I can see the connection you’ve drawn between the very strained Black woman-white woman dynamic in Coffy and the relationship between Zola and Stefani in Zola. There are subtle cultural differences you’ve captured, too, like the bathroom scene in which Zola is hovering over the toilet while Stefani messily uses the facilities. Whose idea was it to write that scene into the script?

In the first rough cut of the movie, it was a scene that felt superfluous, but I fought for it. We tested the scene at a small screening, and it got a big reaction. If you were to talk to Jeremy O. Harris, my co-writer, he would tell you that’s one of the handful of ideas I pitched in the beginning and his first response was, “I don’t get it, but it obviously means something to you.”

Going to NYU was the first time I had been away from home and independent, and I remember so clearly going into these bars in the East Village and going to the bathroom with girlfriends, and hovering over the toilet like my mother taught me, and my girlfriends who were oftentimes white just sitting on the toilet, and it being really anthropologically fascinating to me. I thought, Wow, we were raised so differently. I wanted to engage with this memory, and it’s existing in stereotype—I’m not saying all white women sit on the toilet and all Black women hover—but I think it speaks to rearing and cultural differences. Throughout the movie there are pieces woven in that are just for the girls, just for Black people, whatever—little winks to certain parts of the audience.

Why was this final scene of Coffy—in which our protagonist takes a shotgun and blasts her lover in the groin—so impactful to you?

It really sticks for me because at this point in the movie, so much has happened to her. She’s come close to death so many times, she shouldn’t be here. But she is because, ultimately, she is kind of a superhero. She’s more than human. This scene is so radical because the Coffy you meet at the beginning of the movie is a woman who’s really good at doing the math. The Zola you meet at the beginning of the movie is a woman who’s very good at doing the math. She tends to be one step ahead. In Zola, Zola meets Stefani, who is a little bit better at the math than she is, who seduces her, and she’s lured into this trip. In Coffy, her lover, her partner is someone who has totally seduced her and is a couple steps ahead. He has so much power over her that he is able to convince her of why he wronged her. You see her guard go down, you see how he works her, and you feel that vulnerability.

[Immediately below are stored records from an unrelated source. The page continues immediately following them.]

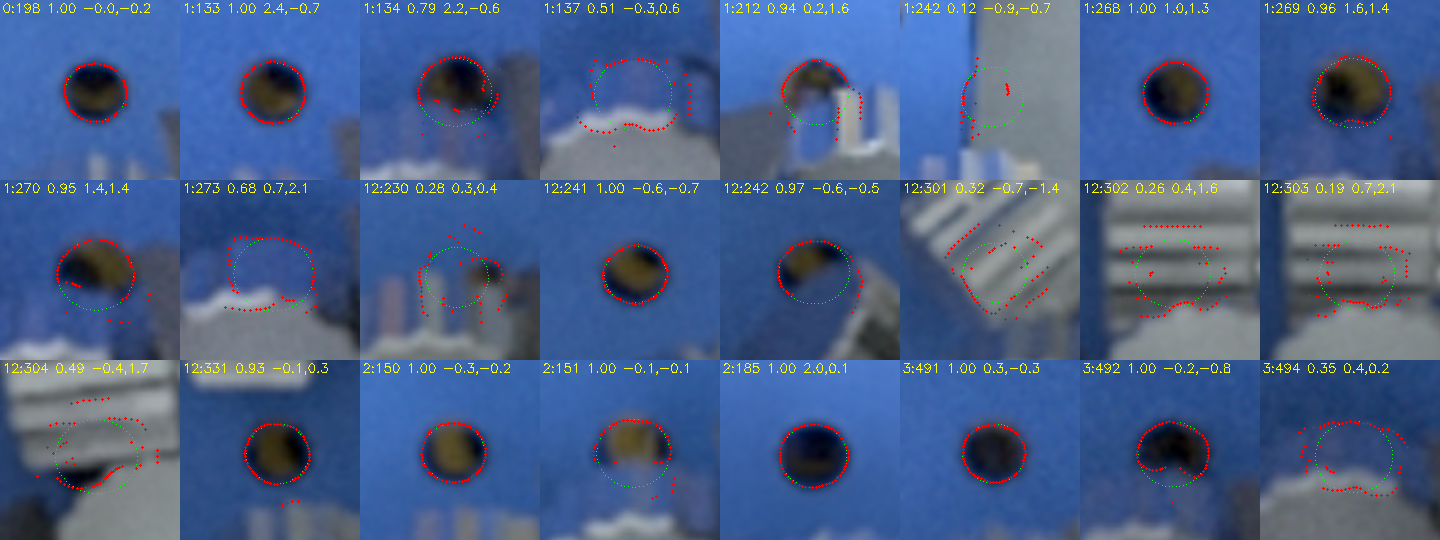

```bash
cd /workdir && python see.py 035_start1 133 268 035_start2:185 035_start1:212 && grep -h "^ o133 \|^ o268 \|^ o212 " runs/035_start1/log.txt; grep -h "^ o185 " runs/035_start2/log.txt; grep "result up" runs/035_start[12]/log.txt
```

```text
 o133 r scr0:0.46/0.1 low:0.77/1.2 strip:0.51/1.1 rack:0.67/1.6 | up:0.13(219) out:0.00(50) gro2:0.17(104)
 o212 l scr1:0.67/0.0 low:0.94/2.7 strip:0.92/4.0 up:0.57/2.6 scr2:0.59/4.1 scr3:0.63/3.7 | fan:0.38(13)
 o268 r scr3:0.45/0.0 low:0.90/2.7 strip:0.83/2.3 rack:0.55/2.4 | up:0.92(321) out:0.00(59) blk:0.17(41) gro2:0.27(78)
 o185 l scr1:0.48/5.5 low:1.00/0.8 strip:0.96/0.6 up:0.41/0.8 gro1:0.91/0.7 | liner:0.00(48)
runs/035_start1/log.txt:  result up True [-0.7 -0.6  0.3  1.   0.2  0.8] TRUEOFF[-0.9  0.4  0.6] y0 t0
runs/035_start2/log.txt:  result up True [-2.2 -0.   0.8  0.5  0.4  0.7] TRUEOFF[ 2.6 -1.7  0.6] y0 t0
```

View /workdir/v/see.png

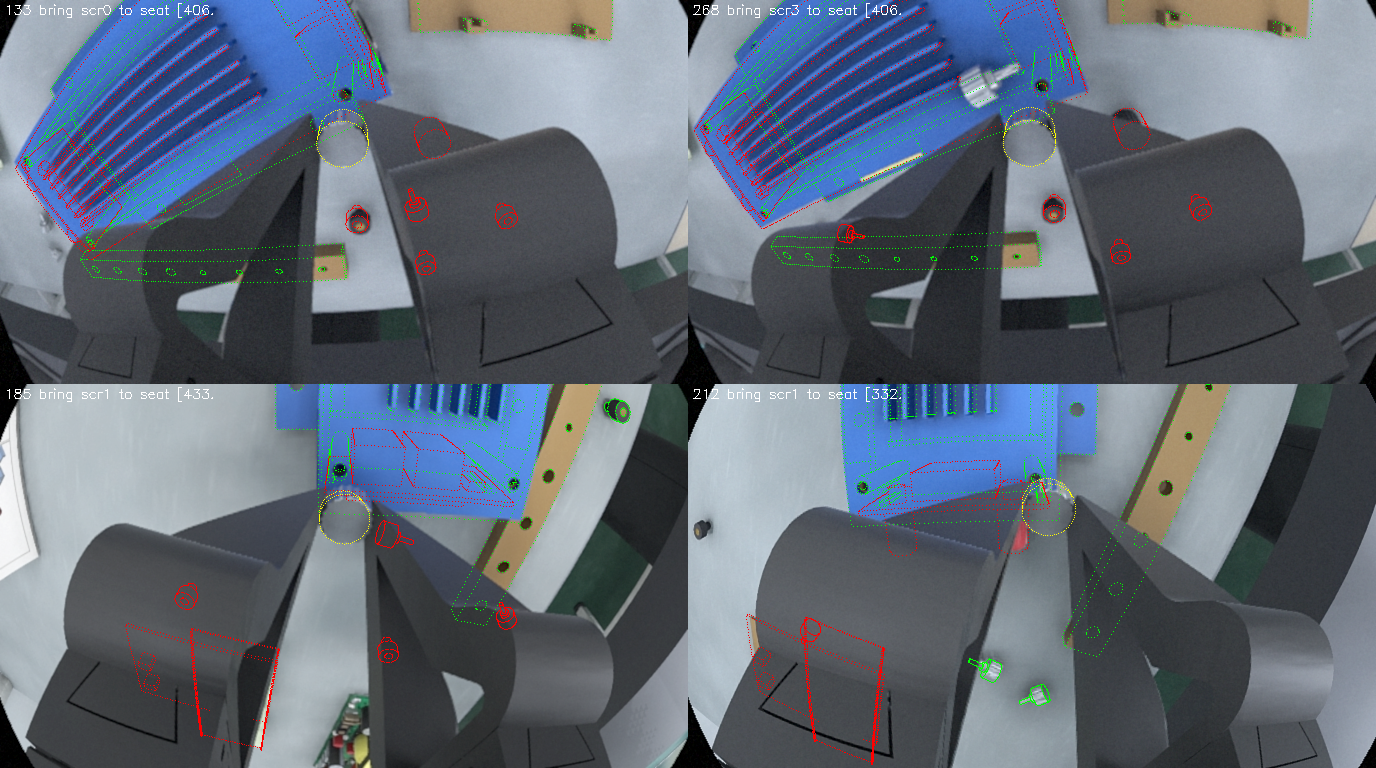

She is not a superhero, actually. She is a woman full of agency, a woman who is also very vulnerable. He almost gets her, but then it’s revealed that he’s got another woman upstairs and she’s like, I gotta shoot him in the dick. Classic. That’s another link to Zola, too—it’s obviously funny, and it’s speaking to Blaxploitation cinema, which is kind of like the ‘70s “Marvel universe” of sorts. That scene really encapsulated a lot of the emotional tenor of Zola. In some of the more curious and radical scenes in Zola, there aren’t just one or two feelings, there are five or six—and they’re also funny, and uncomfortable, and distressing.